The Nigerian National Petroleum Company Limited on Tuesday said it has deactivated 395 illegal refineries in its efforts to curb oil theft in Nigeria.
Mallam Mele Kyari, the Group Managing Director, NNPCL, said this at a meeting with the Senate ad hoc committee on oil theft in Nigeria.
Kyari, who raised an alarm over the scale of oil theft, and vandalism of assets in recent times described the crime as calamitous.
“We have deactivated 395 illegal refineries, we have taken down 273 wooden boats, we have destroyed 374 illegal reservoirs, we destroyed 1,561 metal tanks.
“We have sized over 49 trucks and burnt them down, we have discovered illegal oil pits of 898 so far, and I,219 cooking sites have been taken down,” he said.

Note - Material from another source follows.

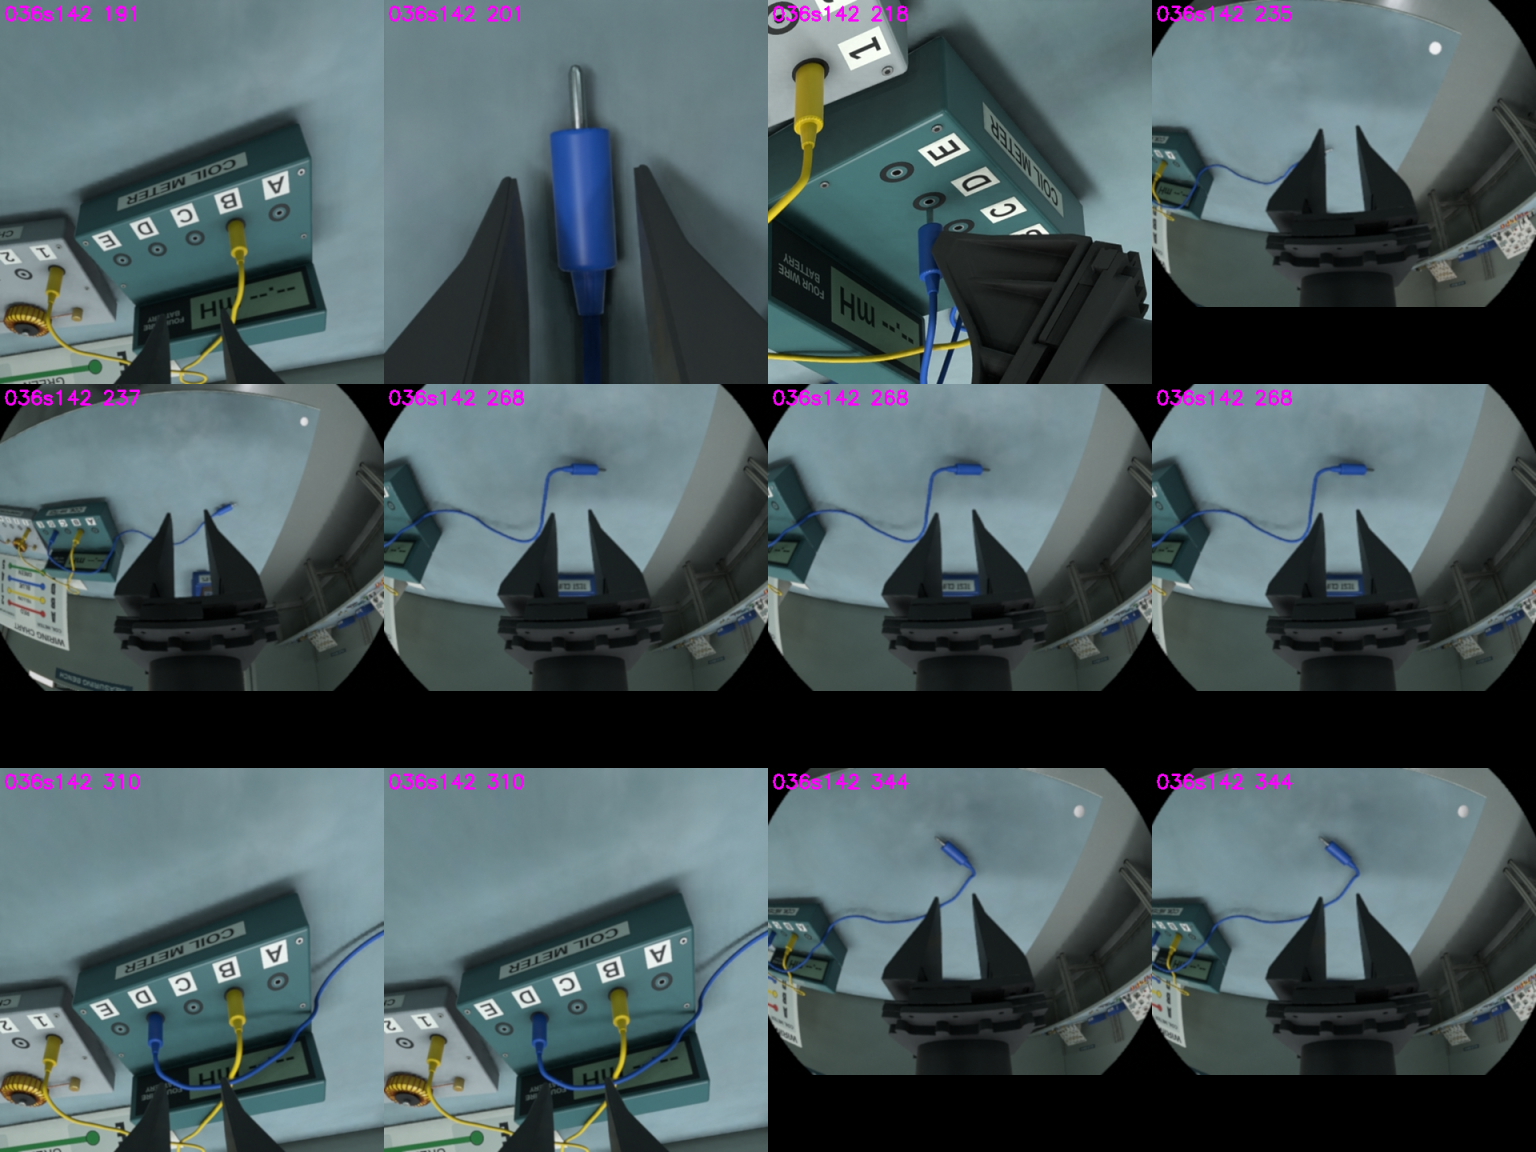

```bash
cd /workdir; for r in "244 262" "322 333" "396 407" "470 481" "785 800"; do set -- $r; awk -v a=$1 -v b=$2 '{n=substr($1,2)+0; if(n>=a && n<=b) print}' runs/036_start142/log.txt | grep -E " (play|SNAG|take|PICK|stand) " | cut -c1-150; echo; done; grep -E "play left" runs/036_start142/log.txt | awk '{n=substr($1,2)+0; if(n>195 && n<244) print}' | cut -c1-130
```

He said NNPCL, via the help of its private security partners, discovered an illegal connection of four kilometres route into the sea running from its major forcados line into the sea which has probably operated for the last nine years.
According to him, the illegal four kilometres route does not get to its terminal.
He said crude theft by vandals has brought down Nigeria’s oil production to around 1.2 million barrels per day from 1.8 million.
He said that It was not true that the difference between 1.2 million barrels and its potential budget level of 1.8 million barrels was been stolen.
“To be very precise, we have never seen this level of escalations in our operations.
“The scale of oil theft, vandals that we are seeing today is unprecedented, prices of crude oil is so high in the market today, for oil thieves to operate.
” But we have put a structure of security hovering around our partners, all the government security agencies, we have set up security private contractors.
“Because the Brass, Forcados and the Bonny terminals, all of them are practically doing zero production today, the combined effect is that you have lost 600,000 barrels per day when you do a reality test.
“But we hope to restore production to the forcados terminal, this is as a result of the security intervention that is ongoing,” he said.
The Chairman of the joint committee, Sen. Mohammed Nakudu (APC -Jigawa) urged the NNPCL group general manager to install trackers on trucks lifting crude from terminals, saying that there was technology to monitor ships laden with crude as done in other countries.
He also urged him to be prepared for oversight in Port Harcourt and Warri Refineries, given the submission of NNPCL that the refineries have been rehabilitated.